Cytokine receptors such as IL11RA, IL12RB1, TNFRSF9, TNFRSF1A, and IL7R experienced changes in expression due to administration of EH extract. Interleukin-11 (IL11), belonging to the IL6 cytokine family, is associated with various fibro-inflammatory conditions. IL11 interacts with its specific alpha receptor, IL11RA, and initiates signaling through the gp130 receptor, thereby activating the ERK and STAT3 pathway (Ng et al., Citation2022). The IL12RB1 receptor affects various aspects of human immunity, impacting T and NK cell differentiation, T cell responses, B cell Ig production, and dendritic cell activity, through interaction with IL-12 and IL-23 cytokines (Ford et al., Citation2012). TNFRSF9 and TNFRSF1 serve as receptors for tumor necrosis factor-alpha (TNF-alpha), also referred to as cachectin. This potent pro-inflammatory cytokine, TNF-alpha, holds significant importance in the immune system's response to inflammation (Zelová & Hošek, Citation2013). IL7R, found on immune cell surfaces, forms a heterodimer crucial for lymphocyte development. Sarcoidosis, a persistent granulomatous disorder, involves a significant infiltration of Th1 lymphocytes. Both naïve and memory T cells exhibit heightened expression of the interleukin 7 receptor (Heron et al., Citation2009). Downregulating the genes encoding cytokine receptors has the effect of suppressing inflammation in RAW cells.

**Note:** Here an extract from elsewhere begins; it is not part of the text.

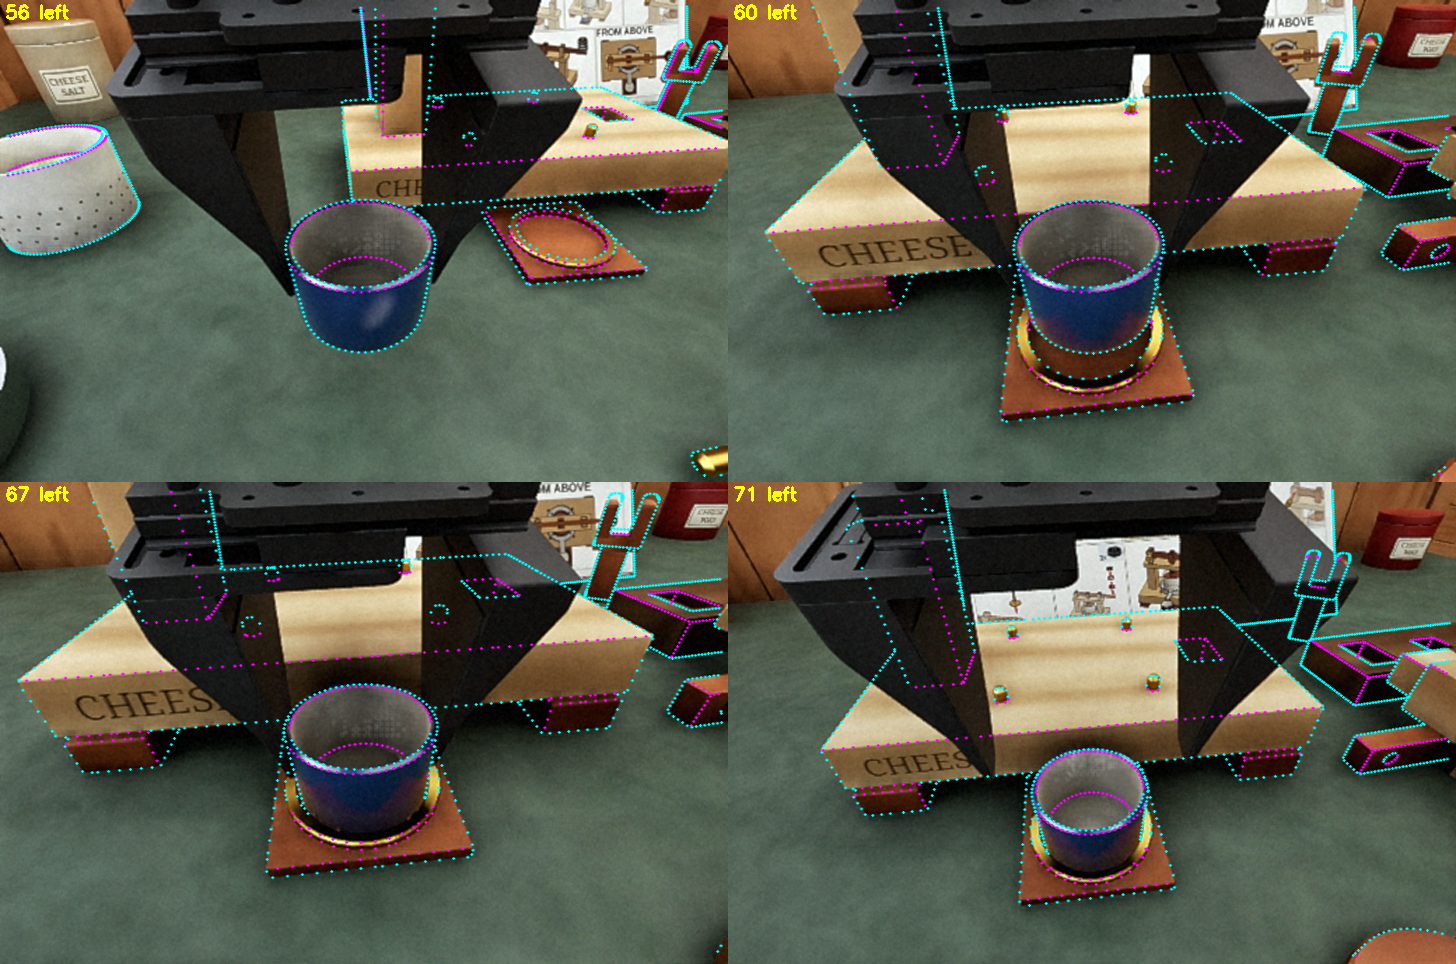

Apart from cytokines and cytokine receptors, several important proteins related to inflammation also experience significant changes in expression. In this research, Nitric Oxide Synthase Interacting Protein (NOSIP) was up regulated. NOSIP is a negative regulator of Nitric Oxide Synthase (NOS). Upregulated NOSIP causes decreased NO production and suppresses inflammation (Zhou et al., Citation2017). NFKB1 and STAT1 were also downregulated due to administration of EH leaves extract. NFKB1 is a transcription factor that regulates the expression of inflammatory genes such as IL1B, IL6, IL17A, and TNFA (Bank et al., Citation2014). STAT1 is the main protein in the JAK-STAT signaling pathway. Activated STAT1 translocate to the nucleus and becomes a transcription factor for proinflammatory genes such as IL-6, CCL5 (Chemokine (C–C motif) ligand 5), IRF7 (Interferon regulatory factor 7), iNOS, and SOCS1 (Suppressor of cytokine signaling 1) (Shin et al., Citation2020). Taken together, the EH extract is a promising anti-inflammatory agent as it has been shown not only to inhibit molecular signaling pathways in the inflammation process but also has been extensively demonstrated at the transcriptomic level in this study that EH affects several genes involved in the inflammatory pathway.

Conclusion

The study's results show that EH leaf extract possesses anti-inflammatory properties, as evidenced by its ability to decrease the production of NO, iNOS, and pro-inflammatory cytokines IL-12 and TNF-α in LPS-induced RAW 264.7 cells. This effect is attributed to its capacity to regulate genes associated with inflammation. Specifically, the extract influences the expression of genes involved in key inflammatory signaling pathways such as the cytokine signaling pathway, NF-κB signaling pathway, iNOS signaling pathway, and JAK-STAT signaling pathway. These genes include IL11RA, NOSIP, ILF3, IL12RB1, TNFRSF9, TNFRSF1A, IL36A, IL36G, IL6, IL6R, TNFAIP2, TNFAIP3, AKT1S1, NFKB1, IL7R, and STAT1. However, it's important to note that this study was limited to cell-based analysis (in vitro), and further research using animal models is necessary to confirm and validate these findings.

Acknowledgment

The authors thank to Brawijaya University for supporting this research.

Disclosure statement

No potential conflict of interest was reported by the author(s).

Data availability statement

The data that support the findings of this study are available from the corresponding author, [NW], upon reasonable request.

Additional information

Funding

This work was supported by Universitas Brawijaya [Grant Number 3084.17/UN10.F09/PN/2022].